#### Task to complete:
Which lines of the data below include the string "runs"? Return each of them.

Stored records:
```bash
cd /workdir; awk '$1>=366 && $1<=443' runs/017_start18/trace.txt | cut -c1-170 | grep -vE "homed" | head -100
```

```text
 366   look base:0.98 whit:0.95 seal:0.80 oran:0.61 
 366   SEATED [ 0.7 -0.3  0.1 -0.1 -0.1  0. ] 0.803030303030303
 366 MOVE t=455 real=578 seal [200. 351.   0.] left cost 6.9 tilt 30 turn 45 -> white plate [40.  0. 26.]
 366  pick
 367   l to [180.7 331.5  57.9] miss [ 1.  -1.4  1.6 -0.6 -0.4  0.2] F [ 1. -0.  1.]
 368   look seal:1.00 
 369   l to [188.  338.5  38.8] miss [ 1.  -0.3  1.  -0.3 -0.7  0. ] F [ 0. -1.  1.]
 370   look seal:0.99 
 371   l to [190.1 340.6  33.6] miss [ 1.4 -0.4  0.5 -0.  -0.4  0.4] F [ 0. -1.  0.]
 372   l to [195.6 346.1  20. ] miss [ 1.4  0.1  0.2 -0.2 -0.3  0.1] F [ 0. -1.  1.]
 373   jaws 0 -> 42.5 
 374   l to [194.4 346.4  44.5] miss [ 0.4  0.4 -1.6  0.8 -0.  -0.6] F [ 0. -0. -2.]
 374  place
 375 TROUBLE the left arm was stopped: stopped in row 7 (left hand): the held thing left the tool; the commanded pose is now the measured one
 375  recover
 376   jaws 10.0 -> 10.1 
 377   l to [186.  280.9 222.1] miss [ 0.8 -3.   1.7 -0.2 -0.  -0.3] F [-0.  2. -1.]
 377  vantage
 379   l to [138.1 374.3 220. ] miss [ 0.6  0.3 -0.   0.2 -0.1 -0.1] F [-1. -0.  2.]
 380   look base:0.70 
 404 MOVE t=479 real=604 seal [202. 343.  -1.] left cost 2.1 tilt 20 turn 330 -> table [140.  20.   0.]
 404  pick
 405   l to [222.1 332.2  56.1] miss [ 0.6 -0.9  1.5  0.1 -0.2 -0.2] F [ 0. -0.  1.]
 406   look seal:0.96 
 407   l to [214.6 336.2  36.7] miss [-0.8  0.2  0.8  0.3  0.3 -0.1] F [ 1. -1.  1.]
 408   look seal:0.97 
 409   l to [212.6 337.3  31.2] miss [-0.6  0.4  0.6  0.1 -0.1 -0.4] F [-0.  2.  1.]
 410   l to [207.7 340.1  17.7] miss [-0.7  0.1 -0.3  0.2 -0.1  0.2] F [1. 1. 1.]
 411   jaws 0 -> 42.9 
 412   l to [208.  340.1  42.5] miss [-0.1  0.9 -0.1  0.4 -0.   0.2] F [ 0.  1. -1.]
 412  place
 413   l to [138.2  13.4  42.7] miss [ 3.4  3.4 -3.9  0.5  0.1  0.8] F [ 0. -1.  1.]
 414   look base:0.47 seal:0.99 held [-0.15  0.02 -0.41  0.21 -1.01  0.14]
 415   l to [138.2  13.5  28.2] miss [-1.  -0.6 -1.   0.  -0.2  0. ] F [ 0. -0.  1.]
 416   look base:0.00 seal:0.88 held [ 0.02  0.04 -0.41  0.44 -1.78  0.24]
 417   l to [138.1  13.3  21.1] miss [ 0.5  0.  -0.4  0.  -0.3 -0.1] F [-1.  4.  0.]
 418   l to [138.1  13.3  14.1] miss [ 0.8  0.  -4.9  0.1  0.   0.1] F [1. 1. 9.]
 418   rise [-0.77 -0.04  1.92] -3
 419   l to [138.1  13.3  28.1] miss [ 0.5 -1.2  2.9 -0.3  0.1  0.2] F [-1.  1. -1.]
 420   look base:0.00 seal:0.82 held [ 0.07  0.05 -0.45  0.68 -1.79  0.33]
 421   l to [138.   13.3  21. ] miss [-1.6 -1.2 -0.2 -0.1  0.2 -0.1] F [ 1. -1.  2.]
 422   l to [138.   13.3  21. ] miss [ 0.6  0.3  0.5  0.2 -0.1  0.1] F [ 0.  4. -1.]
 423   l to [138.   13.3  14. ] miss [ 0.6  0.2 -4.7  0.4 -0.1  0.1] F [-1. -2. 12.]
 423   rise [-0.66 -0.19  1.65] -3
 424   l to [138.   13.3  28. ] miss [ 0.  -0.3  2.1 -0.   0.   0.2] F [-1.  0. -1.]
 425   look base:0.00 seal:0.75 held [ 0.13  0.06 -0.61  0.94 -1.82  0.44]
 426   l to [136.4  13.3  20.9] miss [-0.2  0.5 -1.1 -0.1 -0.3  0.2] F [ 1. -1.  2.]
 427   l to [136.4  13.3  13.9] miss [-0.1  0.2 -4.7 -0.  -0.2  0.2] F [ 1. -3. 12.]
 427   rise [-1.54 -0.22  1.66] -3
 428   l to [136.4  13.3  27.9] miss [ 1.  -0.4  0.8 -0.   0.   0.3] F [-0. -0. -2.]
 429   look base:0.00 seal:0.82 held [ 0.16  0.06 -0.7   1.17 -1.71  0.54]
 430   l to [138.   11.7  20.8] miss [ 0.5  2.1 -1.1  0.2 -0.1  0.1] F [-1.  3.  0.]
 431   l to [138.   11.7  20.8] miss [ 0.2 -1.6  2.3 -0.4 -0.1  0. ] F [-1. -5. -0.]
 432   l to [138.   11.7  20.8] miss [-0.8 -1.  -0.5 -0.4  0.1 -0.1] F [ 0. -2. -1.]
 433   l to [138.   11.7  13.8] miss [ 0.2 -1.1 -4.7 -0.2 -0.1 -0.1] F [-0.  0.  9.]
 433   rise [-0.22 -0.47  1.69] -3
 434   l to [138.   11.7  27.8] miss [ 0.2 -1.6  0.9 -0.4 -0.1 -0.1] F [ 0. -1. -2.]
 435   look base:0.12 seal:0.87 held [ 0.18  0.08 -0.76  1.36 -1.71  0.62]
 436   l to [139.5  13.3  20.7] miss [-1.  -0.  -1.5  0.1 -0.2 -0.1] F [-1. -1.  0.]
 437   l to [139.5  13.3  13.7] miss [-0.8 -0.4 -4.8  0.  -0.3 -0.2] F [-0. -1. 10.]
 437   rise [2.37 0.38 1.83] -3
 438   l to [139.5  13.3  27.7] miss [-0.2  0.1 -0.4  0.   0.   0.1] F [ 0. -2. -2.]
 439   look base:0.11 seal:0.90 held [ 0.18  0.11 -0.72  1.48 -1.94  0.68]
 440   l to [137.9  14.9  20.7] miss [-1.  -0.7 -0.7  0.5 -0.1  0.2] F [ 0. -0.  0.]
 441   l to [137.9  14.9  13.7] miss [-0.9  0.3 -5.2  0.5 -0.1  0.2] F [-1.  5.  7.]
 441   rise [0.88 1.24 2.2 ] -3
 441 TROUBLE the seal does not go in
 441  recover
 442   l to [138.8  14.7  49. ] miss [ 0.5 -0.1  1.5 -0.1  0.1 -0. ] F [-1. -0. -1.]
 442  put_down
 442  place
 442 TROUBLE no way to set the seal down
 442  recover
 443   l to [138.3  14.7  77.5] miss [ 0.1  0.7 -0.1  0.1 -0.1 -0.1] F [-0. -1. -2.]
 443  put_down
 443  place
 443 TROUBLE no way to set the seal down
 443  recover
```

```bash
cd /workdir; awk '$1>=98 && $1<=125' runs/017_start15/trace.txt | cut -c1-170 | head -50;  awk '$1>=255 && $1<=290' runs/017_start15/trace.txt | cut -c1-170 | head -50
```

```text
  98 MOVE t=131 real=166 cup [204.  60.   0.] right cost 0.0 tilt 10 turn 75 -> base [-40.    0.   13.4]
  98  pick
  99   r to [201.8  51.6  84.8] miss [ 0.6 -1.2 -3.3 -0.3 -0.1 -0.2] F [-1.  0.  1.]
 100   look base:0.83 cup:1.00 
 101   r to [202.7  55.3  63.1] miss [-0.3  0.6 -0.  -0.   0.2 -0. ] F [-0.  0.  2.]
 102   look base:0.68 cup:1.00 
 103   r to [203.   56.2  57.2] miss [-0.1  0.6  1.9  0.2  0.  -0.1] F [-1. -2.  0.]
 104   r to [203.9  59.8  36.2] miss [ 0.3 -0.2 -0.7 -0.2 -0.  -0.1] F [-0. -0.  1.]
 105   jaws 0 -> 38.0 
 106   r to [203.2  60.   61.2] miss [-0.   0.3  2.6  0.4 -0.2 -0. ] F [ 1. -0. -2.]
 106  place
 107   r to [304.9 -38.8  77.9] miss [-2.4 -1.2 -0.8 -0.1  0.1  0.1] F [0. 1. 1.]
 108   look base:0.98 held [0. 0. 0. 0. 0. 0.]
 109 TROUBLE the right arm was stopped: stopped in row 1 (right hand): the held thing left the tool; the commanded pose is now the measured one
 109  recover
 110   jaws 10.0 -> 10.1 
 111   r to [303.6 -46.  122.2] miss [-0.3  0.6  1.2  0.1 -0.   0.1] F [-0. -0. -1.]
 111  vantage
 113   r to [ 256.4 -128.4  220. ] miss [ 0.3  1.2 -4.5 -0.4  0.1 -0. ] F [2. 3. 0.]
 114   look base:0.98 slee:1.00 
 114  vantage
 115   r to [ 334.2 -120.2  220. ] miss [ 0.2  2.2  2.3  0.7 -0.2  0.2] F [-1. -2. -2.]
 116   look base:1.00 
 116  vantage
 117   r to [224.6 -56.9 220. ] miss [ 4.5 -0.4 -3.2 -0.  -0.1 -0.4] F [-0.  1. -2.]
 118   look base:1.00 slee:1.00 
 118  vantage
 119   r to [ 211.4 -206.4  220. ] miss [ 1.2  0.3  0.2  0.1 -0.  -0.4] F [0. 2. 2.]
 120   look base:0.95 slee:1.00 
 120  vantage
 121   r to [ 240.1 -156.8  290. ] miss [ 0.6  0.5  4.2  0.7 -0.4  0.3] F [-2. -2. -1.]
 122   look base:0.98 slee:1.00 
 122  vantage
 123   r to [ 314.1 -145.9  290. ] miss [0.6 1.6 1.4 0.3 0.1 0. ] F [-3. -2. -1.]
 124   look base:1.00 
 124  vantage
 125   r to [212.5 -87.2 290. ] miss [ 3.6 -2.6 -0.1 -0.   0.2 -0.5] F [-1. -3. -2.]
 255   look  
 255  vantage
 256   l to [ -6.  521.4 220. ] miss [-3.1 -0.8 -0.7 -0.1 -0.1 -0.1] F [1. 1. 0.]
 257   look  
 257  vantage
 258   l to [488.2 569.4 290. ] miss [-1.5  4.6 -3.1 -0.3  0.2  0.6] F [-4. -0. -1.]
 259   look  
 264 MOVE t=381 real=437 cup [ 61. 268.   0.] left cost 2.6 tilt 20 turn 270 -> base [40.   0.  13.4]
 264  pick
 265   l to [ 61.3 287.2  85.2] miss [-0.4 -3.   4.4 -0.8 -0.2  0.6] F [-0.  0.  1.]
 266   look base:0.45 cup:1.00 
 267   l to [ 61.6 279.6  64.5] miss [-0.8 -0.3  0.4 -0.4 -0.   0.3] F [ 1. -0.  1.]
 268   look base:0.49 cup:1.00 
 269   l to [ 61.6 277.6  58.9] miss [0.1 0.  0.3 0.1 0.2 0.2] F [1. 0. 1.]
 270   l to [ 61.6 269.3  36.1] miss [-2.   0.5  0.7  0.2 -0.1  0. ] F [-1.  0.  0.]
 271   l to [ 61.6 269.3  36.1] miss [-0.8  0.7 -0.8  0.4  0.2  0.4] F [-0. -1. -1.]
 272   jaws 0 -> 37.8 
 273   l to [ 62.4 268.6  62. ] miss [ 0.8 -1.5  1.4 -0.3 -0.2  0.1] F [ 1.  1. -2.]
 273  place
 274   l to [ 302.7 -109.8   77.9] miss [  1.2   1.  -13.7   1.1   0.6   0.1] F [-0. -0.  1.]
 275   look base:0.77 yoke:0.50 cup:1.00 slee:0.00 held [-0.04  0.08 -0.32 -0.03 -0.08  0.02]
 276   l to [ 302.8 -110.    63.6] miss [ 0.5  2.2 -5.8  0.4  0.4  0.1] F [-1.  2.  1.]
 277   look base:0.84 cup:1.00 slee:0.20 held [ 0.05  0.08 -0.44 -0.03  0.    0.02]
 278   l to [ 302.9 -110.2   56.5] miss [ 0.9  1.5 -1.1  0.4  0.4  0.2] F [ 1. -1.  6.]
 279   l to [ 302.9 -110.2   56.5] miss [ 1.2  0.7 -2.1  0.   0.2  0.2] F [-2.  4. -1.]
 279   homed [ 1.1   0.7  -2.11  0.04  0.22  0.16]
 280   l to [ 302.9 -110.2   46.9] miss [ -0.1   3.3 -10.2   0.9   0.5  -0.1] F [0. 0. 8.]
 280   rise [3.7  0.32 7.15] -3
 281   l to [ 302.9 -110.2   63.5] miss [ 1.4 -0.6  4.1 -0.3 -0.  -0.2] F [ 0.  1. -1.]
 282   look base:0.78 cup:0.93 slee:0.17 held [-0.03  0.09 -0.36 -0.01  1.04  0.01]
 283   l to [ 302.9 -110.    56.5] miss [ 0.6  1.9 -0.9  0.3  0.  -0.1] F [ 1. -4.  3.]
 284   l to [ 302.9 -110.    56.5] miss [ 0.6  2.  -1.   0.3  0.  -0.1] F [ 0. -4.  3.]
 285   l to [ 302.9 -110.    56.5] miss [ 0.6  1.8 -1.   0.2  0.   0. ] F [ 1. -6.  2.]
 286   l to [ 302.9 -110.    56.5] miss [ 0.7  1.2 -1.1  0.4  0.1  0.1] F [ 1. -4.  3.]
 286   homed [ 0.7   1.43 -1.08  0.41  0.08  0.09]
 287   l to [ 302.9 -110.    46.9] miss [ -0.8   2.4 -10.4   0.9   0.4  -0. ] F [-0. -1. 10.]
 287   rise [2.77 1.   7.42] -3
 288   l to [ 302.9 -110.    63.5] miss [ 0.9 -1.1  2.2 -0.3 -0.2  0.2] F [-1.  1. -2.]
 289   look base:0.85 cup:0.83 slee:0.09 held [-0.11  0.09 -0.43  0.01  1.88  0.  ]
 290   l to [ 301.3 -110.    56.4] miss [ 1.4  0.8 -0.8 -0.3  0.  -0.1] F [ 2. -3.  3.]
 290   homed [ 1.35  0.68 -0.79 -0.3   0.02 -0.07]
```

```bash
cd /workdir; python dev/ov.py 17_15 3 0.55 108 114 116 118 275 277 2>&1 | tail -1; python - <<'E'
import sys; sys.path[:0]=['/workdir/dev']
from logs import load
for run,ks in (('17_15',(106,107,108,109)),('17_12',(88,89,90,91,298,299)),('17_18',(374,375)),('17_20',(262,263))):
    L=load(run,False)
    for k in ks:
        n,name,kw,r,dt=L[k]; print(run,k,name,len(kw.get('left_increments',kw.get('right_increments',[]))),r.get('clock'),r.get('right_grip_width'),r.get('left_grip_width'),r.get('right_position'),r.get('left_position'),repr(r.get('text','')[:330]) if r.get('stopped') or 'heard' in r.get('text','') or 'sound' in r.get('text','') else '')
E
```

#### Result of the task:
cd /workdir; awk '$1>=366 && $1<=443' runs/017_start18/trace.txt | cut -c1-170 | grep -vE "homed" | head -100
cd /workdir; awk '$1>=98 && $1<=125' runs/017_start15/trace.txt | cut -c1-170 | head -50;  awk '$1>=255 && $1<=290' runs/017_start15/trace.txt | cut -c1-170 | head -50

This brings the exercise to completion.